Mol Nutr Food Res. , 2021., https://doi.org/10.1002/mnfr.202001004

The FADS1 Genotype Modifies Metabolic Responses to the Linoleic Acid and Alpha‐linolenic Acid Containing Plant Oils – Genotype Based Randomized Trial FADSDIET2.

Lankinen, MA de Mello, VD Meuronen, T et al.

Abstract

Scope: We investigated the FADS1 rs174550 genotype interaction with dietary intakes of high linoleic acid (LA) and high alpha‐linolenic acid (ALA) on the response of fatty acid composition of plasma phospholipids (PLs), and markers of low‐grade inflammation and glucose‐insulin homeostasis. Methods and Results: One‐hundred thirty homozygotes men for FADS1 rs174550 SNP (TT and CC genotypes) were randomized to an 8‐week intervention with either LA‐ or ALA‐enriched diet (13 E% PUFA). The source of LA and ALA were 30–50 ml of sunflower oil (SFO, 62–63 % LA) and Camelina sativa oil (CSO, 30–35 % ALA), respectively. In the SFO arm, there was a significant genotype x diet interaction for the proportion of arachidonic acid in plasma phospholipids (p<0.001), disposition index (DI30) (p = 0.039), and for serum high‐sensitive c‐reactive protein (hs‐CRP, p = 0.029) after excluding the participants with hs‐CRP concentration of >10 mg/l and users of statins or anti‐inflammatory therapy. In the CSO arm, there were significant genotype x diet interactions for n‐3 polyunsaturated fatty acids, but not for the clinical characteristics. Conclusions: The FADS1 genotype modifies the response to high PUFA diets, especially to high‐LA diet. These findings suggest that approaches considering FADS variation might be useful in personalized dietary counseling.

Key Points

Proportions of PUFAs in plasma lipids and erythrocyte membranes are used as biomarkers of dietary intake of PUFAs, but fatty acid (FA) composition is also partly determined by genetic variants of the FA desaturase (FADS) gene cluster in chromosome11. Human FADS1 and FADS2 genes encode delta-5- and delta-6-desaturases (respectively), which catalyze key steps in the n-3 and n-6 lipid biosynthesis pathways. The frequencies of FADS cluster variants differ among global populations [12-15], which indicates the need for personalized and population-based approaches considering FADS genetic variation when investigating the effects of PUFA rich foods or supplements. In the current FADSDIET2 study, we aimed to investigate the interaction between FADS1 rs174550 genotypes and high dietary intakes of LA and ALA on the response of fatty acid composition of plasma PLs, and glucose-insulin homeostasis in more detail by performing an oral glucose tolerance test (OGTT). The current study,  investigated both n-3 and n-6 PUFAs and included an n-6 arm with a LA enriched diet and an n-3 arm with an ALA enriched diet. Furthermore, the study replicated previous findings regarding the FADS1 rs174550 genotypes x high-LA diet interaction effects on low-grade inflammation estimated by hs-CRP.

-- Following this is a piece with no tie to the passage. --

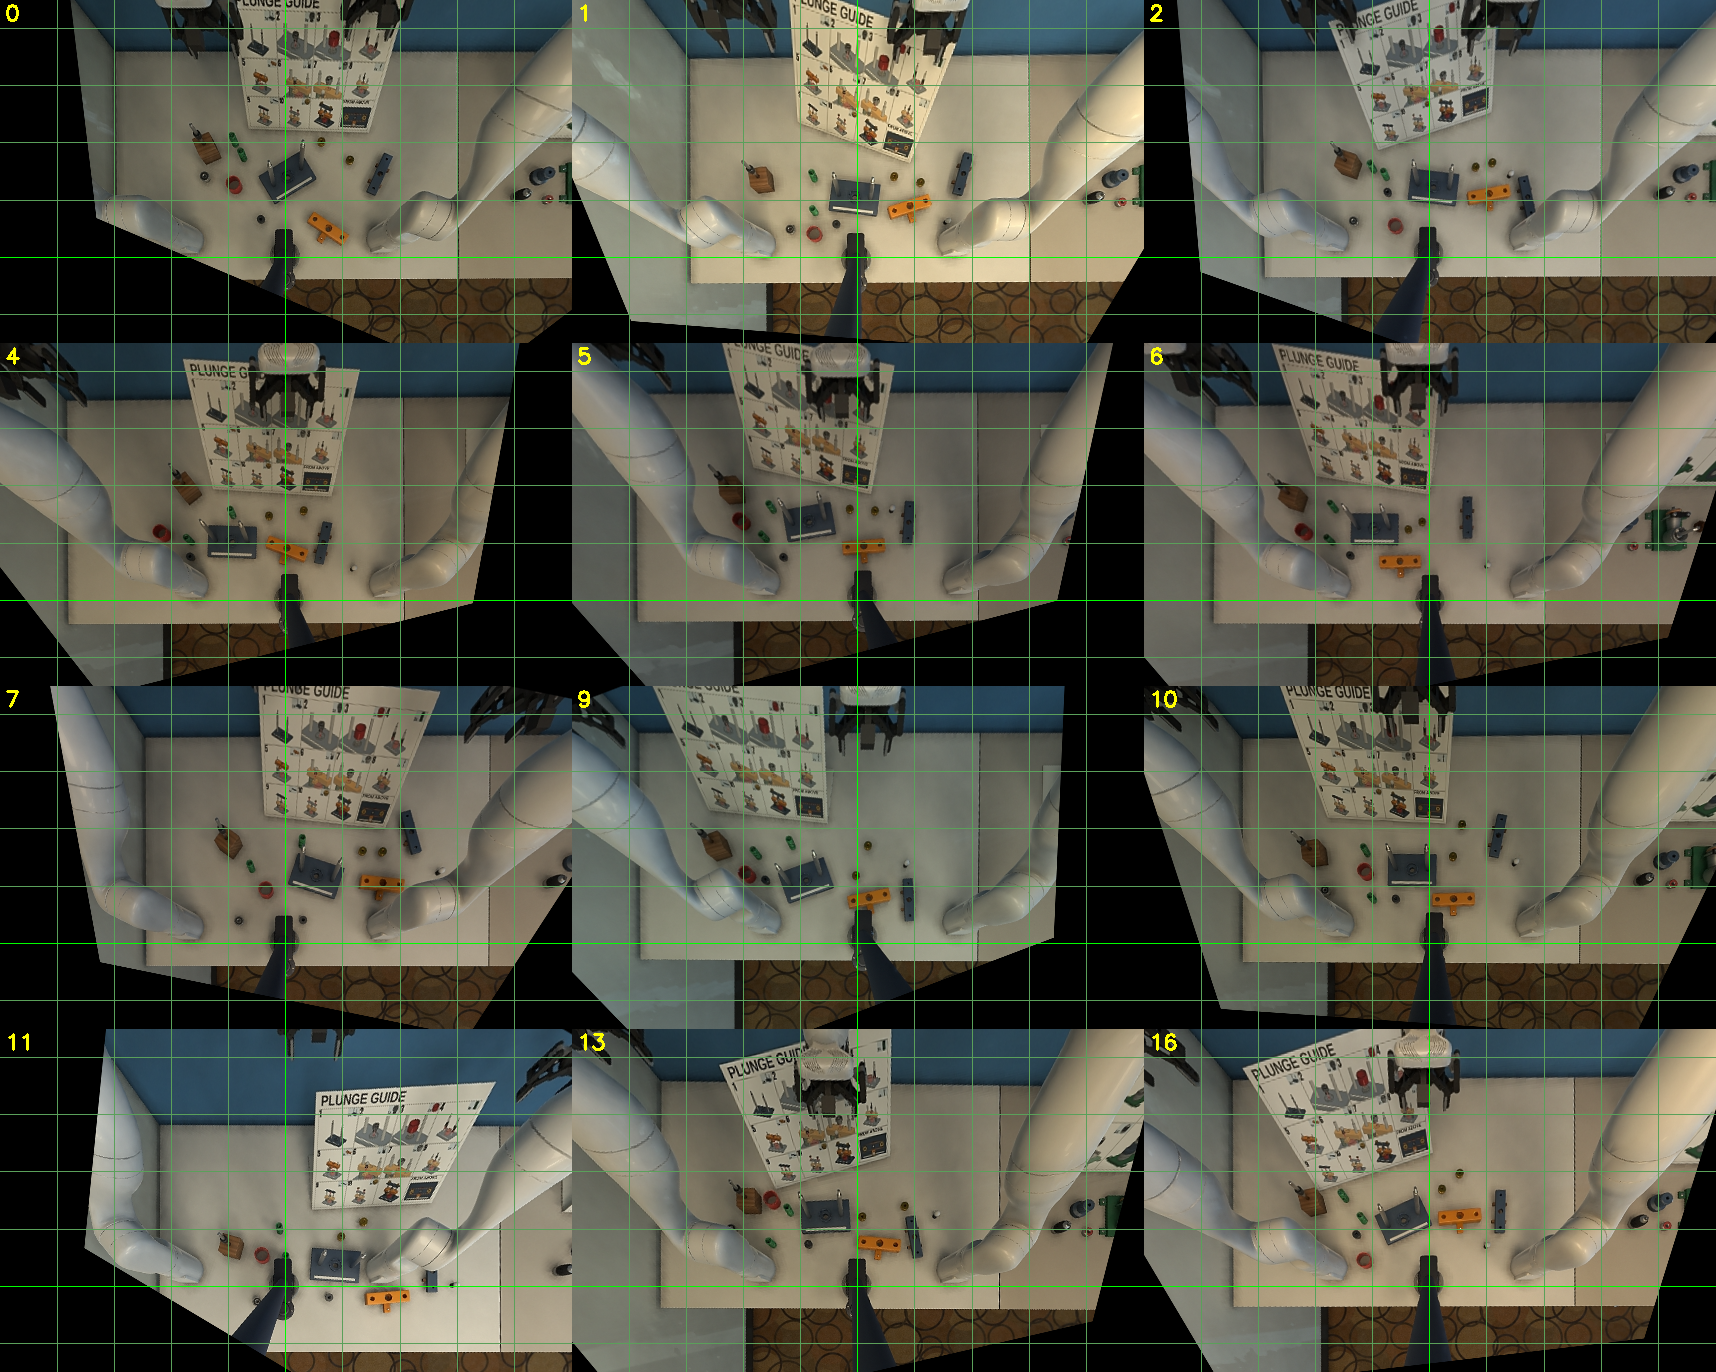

In this randomized controlled clinical trial, genotype x diet interactions modifying proportions of circulating PUFAs in response to an 8-week high-LA SFO and high ALA CSO diets in participants with different FADS1 rs174550 genotypes (TT or CC) were found. It is well known that this genotype modifies proportions of PUFAs in plasma lipids in cross-sectional studies. The response to high-PUFA diets was modified by the genotype. That is worth of noting in future clinical trials investigating the health effects of plant- based sources of dietary PUFAs or supplements. Furthermore, a significant genotype x diet interaction for DI30, an estimate measure of β-cell function adjusted for insulin sensitivity, which has shown to be predictive for development of diabetes was found.

In the CSO arm, EPA and DPA plasma proportions were significantly increased only in the carriers of the TT genotype. These results are in line with earlier findings showing lower plasma proportions of EPA after a diet enriched in flaxseed oil on minor allele homozygotes for FADS1 and FADS2. Significant changes in PUFA pattern in this study might be related to low baseline dietary LA:ALA ratio of our participants. At baseline, the dietary intakes of LA and ALA were around 10 and 2.5 grams per day, respectively, resulting in a LA:ALA ratio of 4:1, which is low compared with the ratio e.g. in the U.S., where LA:ALA ratios of > 10:1 have been reported.

The study clearly confirms that genotype x diet interaction exists in the context of PUFA metabolism. Since circulating PUFAs have been strongly associated with e.g. risk of cardiovascular diseases and T2D this interaction might be important to consider when searching for the most optimal prevention strategies for the burden of these diseases. Besides of proportions of circulating PUFAs, the effect of genotype was reflected in serum hs-CRP and insulin secretion on 8-week SFO diet.